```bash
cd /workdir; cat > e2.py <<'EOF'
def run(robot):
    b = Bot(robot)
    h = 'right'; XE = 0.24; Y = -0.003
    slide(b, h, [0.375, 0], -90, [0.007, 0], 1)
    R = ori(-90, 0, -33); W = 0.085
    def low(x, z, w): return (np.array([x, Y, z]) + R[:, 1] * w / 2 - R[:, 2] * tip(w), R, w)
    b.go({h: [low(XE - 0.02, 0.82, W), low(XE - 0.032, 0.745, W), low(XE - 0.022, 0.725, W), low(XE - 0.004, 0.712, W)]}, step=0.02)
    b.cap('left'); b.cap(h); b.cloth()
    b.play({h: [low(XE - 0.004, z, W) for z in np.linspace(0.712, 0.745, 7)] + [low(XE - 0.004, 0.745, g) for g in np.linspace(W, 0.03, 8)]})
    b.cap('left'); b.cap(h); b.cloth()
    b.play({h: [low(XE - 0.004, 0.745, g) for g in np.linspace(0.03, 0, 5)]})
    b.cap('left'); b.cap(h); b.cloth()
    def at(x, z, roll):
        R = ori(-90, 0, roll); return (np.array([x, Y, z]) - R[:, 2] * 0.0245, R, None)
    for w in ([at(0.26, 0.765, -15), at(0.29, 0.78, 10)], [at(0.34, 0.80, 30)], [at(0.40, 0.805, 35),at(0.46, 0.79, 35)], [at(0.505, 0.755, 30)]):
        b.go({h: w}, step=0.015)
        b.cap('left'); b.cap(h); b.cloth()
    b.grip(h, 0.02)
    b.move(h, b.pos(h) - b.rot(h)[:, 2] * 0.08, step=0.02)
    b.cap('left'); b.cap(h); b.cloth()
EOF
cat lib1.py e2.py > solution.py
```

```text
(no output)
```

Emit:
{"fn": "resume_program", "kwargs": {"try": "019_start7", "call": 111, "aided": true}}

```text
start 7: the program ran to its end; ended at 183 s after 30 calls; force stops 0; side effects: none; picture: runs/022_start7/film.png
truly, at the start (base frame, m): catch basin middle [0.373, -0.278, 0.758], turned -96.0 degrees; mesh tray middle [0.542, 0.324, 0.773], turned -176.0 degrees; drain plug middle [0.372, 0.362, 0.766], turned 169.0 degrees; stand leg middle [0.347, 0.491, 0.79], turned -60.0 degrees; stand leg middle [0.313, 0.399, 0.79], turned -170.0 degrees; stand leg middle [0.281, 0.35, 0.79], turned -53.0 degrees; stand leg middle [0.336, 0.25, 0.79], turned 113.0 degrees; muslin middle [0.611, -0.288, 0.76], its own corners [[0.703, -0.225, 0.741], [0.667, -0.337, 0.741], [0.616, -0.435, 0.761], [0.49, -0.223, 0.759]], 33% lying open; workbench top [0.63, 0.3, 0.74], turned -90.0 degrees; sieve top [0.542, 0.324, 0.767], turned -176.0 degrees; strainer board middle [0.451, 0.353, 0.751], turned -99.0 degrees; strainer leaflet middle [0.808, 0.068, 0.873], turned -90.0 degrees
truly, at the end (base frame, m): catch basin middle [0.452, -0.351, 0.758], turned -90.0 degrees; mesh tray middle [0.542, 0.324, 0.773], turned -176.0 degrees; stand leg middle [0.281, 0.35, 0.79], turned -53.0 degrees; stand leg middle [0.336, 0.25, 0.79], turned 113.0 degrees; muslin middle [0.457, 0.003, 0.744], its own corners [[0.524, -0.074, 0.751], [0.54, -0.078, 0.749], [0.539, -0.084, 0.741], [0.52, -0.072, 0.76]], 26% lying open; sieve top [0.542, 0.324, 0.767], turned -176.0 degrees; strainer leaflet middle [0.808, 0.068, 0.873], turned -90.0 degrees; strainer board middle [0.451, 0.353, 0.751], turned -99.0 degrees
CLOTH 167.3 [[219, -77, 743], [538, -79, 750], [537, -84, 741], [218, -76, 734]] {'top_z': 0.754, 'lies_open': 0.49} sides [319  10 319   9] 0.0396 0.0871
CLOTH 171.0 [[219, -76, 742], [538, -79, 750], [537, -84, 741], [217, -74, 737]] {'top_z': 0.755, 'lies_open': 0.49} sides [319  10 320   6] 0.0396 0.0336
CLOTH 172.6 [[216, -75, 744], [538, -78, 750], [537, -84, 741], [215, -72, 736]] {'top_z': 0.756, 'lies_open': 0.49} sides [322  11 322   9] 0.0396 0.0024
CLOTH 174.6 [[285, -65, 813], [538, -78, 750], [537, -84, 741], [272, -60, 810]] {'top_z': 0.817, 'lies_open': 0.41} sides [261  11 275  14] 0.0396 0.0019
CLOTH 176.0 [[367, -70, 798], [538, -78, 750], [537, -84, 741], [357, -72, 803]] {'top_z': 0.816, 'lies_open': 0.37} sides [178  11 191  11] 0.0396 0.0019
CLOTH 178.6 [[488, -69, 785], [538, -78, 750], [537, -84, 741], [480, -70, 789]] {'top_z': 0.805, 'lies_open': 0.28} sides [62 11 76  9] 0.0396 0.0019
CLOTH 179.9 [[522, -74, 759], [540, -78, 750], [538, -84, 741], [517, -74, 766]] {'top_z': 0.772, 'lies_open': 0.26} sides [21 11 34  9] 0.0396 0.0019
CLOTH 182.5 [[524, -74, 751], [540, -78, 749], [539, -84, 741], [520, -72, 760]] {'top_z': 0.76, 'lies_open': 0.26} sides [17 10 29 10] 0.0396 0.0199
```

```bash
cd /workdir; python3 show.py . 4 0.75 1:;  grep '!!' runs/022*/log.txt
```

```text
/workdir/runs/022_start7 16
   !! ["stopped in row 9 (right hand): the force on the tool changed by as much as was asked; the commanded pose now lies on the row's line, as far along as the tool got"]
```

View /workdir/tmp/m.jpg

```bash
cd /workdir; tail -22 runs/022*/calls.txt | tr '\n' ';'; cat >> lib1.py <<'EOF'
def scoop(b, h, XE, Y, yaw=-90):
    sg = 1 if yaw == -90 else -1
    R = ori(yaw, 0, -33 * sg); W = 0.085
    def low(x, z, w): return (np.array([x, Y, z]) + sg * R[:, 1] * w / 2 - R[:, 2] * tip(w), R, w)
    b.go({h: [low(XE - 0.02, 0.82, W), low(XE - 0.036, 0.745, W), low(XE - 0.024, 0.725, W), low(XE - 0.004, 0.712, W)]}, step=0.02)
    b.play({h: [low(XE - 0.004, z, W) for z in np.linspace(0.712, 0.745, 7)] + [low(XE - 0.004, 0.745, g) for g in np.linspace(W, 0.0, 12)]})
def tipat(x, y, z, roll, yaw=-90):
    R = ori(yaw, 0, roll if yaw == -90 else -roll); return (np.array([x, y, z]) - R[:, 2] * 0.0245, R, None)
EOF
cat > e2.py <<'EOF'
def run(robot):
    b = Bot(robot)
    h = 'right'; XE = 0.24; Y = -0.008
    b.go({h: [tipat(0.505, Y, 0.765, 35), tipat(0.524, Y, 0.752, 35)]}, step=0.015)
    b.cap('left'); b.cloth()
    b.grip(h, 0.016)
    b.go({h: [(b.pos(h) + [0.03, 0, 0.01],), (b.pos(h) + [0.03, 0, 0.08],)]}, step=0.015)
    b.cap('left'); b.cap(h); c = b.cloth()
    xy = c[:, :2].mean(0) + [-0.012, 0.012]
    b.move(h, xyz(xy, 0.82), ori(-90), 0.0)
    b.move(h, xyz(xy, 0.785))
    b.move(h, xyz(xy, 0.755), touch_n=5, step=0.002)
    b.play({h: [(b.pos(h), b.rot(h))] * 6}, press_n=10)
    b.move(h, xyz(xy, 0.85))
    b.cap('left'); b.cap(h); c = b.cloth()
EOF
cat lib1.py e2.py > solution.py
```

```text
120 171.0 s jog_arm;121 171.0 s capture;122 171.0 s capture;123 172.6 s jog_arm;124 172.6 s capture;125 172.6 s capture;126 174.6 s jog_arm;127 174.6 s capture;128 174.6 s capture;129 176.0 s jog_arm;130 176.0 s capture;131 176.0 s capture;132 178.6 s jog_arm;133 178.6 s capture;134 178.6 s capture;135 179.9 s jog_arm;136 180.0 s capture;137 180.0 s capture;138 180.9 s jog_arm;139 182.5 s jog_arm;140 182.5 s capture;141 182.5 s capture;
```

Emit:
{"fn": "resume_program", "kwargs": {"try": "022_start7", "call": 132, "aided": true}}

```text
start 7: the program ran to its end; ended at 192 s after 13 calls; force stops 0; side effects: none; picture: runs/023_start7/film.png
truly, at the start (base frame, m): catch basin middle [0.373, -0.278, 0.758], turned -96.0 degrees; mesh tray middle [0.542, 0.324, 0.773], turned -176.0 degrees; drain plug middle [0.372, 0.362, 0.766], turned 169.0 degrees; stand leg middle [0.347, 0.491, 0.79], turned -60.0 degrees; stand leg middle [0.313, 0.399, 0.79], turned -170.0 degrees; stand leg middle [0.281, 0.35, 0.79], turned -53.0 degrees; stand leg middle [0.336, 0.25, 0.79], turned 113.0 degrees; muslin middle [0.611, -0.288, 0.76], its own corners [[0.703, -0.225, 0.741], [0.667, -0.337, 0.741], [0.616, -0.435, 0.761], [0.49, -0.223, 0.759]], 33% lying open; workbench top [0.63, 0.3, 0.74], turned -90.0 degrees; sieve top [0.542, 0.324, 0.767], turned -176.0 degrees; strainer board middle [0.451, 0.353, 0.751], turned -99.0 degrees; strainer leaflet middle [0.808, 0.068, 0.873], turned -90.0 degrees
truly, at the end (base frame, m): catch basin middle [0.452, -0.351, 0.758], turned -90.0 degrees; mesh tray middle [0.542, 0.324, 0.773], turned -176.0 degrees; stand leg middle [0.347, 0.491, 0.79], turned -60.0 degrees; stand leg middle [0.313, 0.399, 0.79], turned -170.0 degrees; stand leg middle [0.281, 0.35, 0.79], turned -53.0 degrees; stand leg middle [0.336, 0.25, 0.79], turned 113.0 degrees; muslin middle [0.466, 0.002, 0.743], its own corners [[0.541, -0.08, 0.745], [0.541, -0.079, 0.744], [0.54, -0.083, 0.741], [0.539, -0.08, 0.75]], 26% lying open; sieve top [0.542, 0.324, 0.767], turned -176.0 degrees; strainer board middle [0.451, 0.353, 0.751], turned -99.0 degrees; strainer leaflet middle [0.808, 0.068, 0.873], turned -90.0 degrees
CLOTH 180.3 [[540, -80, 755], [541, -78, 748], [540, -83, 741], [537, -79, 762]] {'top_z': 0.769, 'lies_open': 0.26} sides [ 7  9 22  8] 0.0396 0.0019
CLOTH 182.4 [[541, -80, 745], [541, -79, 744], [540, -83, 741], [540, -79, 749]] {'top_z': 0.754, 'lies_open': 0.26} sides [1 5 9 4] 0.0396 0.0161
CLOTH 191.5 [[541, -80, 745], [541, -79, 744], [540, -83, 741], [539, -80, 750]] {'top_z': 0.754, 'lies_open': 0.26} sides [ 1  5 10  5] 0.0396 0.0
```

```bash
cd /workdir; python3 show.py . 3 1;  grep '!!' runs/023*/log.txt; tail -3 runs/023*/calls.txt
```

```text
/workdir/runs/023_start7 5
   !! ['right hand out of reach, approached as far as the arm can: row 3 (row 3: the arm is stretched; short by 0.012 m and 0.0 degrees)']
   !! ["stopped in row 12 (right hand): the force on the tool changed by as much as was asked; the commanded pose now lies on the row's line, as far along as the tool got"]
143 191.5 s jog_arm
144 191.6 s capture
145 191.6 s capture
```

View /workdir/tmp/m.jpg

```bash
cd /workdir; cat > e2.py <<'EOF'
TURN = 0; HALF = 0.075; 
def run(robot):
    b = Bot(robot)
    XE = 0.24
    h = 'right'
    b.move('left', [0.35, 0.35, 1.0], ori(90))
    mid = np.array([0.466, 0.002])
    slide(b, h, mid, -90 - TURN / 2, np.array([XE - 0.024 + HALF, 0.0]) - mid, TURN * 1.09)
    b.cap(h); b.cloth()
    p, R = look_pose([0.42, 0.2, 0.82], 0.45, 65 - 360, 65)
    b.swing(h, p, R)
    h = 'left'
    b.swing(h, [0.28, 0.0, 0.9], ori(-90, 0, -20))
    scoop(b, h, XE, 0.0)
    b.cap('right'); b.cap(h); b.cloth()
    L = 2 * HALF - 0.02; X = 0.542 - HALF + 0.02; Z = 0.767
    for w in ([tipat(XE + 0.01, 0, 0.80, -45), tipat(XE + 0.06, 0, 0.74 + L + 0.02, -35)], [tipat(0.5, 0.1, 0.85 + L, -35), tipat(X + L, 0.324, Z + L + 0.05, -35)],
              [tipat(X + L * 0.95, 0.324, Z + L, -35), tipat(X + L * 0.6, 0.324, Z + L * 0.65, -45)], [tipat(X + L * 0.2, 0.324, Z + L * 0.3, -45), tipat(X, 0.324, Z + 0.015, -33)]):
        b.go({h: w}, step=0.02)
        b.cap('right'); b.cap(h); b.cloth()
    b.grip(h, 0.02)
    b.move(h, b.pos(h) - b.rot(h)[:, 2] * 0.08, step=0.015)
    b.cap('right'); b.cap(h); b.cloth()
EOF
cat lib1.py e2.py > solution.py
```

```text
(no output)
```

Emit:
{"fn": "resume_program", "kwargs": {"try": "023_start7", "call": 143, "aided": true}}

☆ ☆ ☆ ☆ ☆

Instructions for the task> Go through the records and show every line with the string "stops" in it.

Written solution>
start 7: the program ran to its end; ended at 183 s after 30 calls; force stops 0; side effects: none; picture: runs/022_start7/film.png
start 7: the program ran to its end; ended at 192 s after 13 calls; force stops 0; side effects: none; picture: runs/023_start7/film.png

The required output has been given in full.